Through events with teaching professionals and personal finance workshops, the Fidelity Learning Lab® educates teachers like you so that you can educate your students.

Lesson plans

The financial health of our communities starts with our teachers. Explore the Fidelity Learning Lab® Library for 3rd through 5th grade curriculums.

  • In reading and discussing an adaptation of Aesop’s fable “The Grasshopper and the Ant,” the students learn about the trade-off between satisfying wants today and planning for the future. They use the fable to examine their own behavior and decisions about saving. They learn that interest payments provide an incentive to save. The students compose fables of their own, expressing their ideas about the importance of decisions about consuming and saving.

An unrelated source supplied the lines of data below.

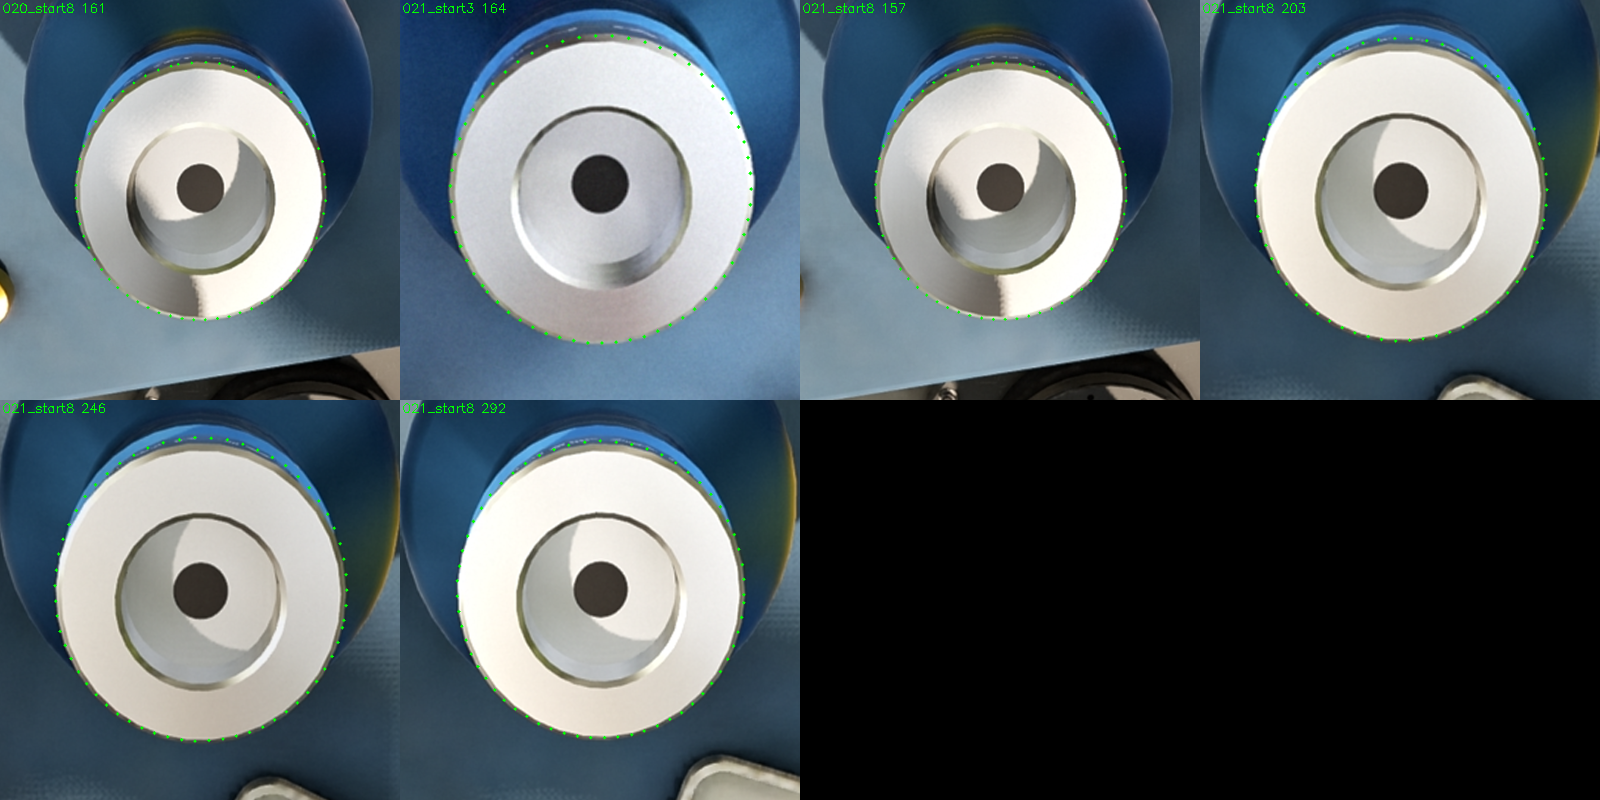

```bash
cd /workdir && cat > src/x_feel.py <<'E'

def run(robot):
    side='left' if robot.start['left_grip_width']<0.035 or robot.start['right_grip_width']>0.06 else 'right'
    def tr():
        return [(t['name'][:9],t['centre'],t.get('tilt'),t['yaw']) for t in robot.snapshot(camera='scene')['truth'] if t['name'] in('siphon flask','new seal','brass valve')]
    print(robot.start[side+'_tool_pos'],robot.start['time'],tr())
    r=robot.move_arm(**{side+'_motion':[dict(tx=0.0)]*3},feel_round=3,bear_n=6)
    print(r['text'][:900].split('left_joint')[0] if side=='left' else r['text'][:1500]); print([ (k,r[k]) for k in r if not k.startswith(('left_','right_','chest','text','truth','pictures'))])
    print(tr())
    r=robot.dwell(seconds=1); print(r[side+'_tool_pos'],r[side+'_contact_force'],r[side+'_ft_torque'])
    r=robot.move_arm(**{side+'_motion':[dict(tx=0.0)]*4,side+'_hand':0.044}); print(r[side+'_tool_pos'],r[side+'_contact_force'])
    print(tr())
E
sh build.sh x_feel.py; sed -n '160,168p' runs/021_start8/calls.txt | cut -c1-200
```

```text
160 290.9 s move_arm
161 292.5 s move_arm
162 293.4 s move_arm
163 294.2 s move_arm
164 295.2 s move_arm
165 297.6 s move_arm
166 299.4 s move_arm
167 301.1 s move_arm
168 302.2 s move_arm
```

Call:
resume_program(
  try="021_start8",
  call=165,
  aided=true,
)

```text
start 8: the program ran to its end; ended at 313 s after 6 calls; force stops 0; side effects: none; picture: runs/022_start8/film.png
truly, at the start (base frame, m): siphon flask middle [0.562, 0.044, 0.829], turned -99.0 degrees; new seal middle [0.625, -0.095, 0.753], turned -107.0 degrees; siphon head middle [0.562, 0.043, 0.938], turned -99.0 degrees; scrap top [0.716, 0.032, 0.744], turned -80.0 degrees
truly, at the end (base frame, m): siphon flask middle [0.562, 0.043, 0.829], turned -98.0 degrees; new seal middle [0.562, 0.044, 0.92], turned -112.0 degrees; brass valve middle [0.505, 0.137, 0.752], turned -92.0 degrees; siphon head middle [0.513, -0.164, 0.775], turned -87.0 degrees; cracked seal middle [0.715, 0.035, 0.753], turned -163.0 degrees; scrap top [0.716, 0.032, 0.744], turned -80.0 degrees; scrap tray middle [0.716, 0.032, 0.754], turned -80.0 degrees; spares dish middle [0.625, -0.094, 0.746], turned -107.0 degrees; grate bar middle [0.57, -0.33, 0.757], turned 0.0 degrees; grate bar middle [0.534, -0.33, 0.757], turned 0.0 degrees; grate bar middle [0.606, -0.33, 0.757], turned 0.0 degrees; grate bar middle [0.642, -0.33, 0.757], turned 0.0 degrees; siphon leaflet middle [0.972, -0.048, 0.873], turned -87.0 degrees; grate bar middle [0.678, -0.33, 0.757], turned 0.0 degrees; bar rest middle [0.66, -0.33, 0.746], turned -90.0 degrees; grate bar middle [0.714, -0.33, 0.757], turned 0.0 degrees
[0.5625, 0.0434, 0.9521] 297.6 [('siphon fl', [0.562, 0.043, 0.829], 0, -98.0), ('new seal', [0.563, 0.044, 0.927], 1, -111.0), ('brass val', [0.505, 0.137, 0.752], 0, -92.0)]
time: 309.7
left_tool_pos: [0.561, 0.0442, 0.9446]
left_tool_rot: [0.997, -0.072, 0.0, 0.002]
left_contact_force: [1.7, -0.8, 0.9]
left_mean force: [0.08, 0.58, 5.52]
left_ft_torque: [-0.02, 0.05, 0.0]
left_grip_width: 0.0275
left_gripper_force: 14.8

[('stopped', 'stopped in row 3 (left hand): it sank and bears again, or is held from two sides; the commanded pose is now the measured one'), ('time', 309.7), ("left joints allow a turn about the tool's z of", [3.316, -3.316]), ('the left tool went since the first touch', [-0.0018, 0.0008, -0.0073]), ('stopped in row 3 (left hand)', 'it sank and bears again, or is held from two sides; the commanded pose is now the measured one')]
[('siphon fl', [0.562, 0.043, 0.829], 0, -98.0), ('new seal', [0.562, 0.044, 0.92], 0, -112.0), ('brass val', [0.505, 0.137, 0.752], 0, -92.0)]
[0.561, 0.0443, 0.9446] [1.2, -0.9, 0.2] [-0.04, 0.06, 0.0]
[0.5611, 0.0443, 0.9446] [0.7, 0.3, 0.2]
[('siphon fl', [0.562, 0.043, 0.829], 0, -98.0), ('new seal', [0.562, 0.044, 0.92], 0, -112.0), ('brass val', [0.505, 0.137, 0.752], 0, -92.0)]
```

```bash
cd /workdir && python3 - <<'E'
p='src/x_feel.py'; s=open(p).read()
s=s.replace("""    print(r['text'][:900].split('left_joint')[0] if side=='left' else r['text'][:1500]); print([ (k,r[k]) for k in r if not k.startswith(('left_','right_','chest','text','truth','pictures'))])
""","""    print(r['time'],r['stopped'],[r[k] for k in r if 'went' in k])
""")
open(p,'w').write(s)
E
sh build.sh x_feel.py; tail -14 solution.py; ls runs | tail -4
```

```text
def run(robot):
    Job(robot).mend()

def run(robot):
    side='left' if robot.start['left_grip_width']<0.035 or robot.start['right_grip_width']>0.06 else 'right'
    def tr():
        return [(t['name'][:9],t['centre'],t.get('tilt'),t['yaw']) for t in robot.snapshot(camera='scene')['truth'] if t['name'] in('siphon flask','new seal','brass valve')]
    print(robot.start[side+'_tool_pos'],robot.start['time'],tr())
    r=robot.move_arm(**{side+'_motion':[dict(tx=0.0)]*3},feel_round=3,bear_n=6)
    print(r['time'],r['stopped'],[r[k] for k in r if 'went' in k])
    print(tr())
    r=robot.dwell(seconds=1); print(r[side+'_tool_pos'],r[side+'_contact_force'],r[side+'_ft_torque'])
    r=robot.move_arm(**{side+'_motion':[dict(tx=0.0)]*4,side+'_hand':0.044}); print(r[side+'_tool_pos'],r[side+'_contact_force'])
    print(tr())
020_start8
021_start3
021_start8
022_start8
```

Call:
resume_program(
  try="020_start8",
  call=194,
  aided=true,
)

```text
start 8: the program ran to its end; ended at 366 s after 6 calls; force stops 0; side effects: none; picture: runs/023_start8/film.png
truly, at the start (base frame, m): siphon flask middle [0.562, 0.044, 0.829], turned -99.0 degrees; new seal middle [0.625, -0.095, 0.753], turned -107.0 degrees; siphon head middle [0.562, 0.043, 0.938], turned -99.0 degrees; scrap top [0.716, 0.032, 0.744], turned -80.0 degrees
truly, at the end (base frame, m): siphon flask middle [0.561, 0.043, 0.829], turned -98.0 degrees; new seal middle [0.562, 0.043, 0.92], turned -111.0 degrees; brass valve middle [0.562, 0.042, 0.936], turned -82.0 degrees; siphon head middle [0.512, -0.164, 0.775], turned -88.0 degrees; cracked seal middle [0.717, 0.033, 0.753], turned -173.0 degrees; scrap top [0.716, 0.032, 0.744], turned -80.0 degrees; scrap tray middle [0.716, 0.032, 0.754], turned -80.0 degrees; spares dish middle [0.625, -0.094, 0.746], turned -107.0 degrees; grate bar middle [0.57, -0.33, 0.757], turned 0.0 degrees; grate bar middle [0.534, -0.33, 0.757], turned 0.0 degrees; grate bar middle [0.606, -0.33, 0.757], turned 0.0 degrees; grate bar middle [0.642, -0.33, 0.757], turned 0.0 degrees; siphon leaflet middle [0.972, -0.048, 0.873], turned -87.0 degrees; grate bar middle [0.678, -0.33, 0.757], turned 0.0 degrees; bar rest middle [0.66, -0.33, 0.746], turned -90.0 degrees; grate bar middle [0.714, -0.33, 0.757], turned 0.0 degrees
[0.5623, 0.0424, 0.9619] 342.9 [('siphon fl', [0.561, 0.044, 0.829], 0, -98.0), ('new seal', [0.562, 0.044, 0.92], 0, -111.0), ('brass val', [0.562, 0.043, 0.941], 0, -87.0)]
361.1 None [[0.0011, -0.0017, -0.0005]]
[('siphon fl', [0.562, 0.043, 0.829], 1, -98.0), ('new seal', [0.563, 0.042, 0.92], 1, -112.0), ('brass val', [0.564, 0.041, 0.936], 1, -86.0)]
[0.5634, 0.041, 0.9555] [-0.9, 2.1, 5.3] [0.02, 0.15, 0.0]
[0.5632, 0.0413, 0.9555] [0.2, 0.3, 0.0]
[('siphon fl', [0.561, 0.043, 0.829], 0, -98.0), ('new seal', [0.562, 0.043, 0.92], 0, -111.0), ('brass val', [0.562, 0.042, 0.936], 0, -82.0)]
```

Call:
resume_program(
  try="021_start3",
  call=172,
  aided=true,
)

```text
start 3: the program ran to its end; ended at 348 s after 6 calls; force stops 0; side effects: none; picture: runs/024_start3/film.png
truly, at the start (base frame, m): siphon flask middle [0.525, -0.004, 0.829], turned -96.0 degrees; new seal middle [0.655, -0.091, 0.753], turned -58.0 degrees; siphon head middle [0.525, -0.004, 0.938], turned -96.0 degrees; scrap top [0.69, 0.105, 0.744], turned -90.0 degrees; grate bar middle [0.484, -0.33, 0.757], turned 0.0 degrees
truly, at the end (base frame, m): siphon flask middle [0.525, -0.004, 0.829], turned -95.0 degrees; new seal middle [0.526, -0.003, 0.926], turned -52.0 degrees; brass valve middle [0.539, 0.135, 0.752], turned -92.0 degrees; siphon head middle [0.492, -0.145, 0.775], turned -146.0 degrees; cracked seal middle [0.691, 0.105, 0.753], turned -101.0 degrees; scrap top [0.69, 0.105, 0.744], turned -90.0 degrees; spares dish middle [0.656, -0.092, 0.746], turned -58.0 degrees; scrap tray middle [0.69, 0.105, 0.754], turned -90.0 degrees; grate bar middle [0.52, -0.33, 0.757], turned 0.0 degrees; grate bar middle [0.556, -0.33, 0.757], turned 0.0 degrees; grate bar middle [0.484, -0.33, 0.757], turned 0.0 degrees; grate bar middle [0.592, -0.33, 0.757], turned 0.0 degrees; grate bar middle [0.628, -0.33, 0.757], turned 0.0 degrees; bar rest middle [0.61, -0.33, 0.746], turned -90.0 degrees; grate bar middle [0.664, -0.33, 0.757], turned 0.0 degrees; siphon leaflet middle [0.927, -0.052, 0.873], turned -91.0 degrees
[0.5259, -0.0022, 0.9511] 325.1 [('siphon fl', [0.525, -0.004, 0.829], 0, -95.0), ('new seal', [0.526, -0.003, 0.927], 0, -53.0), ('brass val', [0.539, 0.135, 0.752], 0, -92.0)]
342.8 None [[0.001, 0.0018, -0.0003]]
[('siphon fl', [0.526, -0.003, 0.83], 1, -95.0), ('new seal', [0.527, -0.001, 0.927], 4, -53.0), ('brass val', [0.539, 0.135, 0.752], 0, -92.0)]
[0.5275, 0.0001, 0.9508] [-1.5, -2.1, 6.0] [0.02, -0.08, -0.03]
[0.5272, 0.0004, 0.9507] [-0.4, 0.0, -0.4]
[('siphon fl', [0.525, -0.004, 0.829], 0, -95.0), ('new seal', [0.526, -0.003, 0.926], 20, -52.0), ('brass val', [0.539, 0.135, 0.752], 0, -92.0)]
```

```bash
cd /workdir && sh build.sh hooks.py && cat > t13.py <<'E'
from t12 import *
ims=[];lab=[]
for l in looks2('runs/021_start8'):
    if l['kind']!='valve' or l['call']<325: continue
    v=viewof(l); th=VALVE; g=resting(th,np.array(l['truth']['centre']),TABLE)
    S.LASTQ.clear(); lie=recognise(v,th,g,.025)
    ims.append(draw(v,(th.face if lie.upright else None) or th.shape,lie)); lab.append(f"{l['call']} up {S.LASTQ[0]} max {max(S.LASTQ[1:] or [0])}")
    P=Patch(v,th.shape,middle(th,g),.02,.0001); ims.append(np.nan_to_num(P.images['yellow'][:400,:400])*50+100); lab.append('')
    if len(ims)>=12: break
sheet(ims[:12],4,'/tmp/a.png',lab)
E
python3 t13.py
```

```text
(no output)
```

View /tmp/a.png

    “You can’t have your cake and eat it, too” is an old and familiar saying. If people could have everything they want, whenever they want it, life would be very different. People wouldn’t worry about choices, and they certainly wouldn’t worry about things they might want in the future. However, resources and incomes are limited, so people must make choices.

     

    Understanding the concept of opportunity cost is critical for good decision-making. The ability to identify the opportunity cost—the highest-valued alternative that must be given up when another option is chosen—helps people to assess their alternatives.

     

    Understanding opportunity cost is especially helpful in making decisions about saving money. Saving money enables people to extend their uses of today’s income over a longer period of time. For most children, the future is very abstract. They tend to think only about things they want right now. Saving for the future may be far from their mind or utterly foreign.


    This lesson correlates with national standards for English language arts, mathematics, and economics, and with personal finance guidelines.

    Objectives

    At the end of this lesson, the student will be able to:

    • Define opportunity cost and interest.

    • Analyze the trade-offs and opportunity cost in a decision about saving.

    • Identify reasons to save.

    • Explain how savings can be used to satisfy future wants.

    • Use the concept of opportunity cost to compare the advantages and disadvantages of saving and to make informed decisions about saving.

    • Explain how interest serves as an incentive to save.

    Materials

    • A transparency of Visual 4.1 (to display with answers) or a transparency of Exercise 4.2 (to display without answers)

    • A copy of Exercises 4.1, 4.2, and 4.3 from the Student Workbook for each student

    Economic and personal finance concepts

    • Economic want

    • Interest

    • Opportunity cost

    • Savings

    • Spending

    • Trade-off

    To download visuals, correlations to state standards, interactives, and more, visit the Council for Economic Education website.*

    © Council for Economic Education

  • This lesson provides activities designed to help students think clearly about decisions related to saving money. The students set a goal, determine a strategy for saving, and decide how they will save to achieve their goals. They also learn the basics of using savings accounts.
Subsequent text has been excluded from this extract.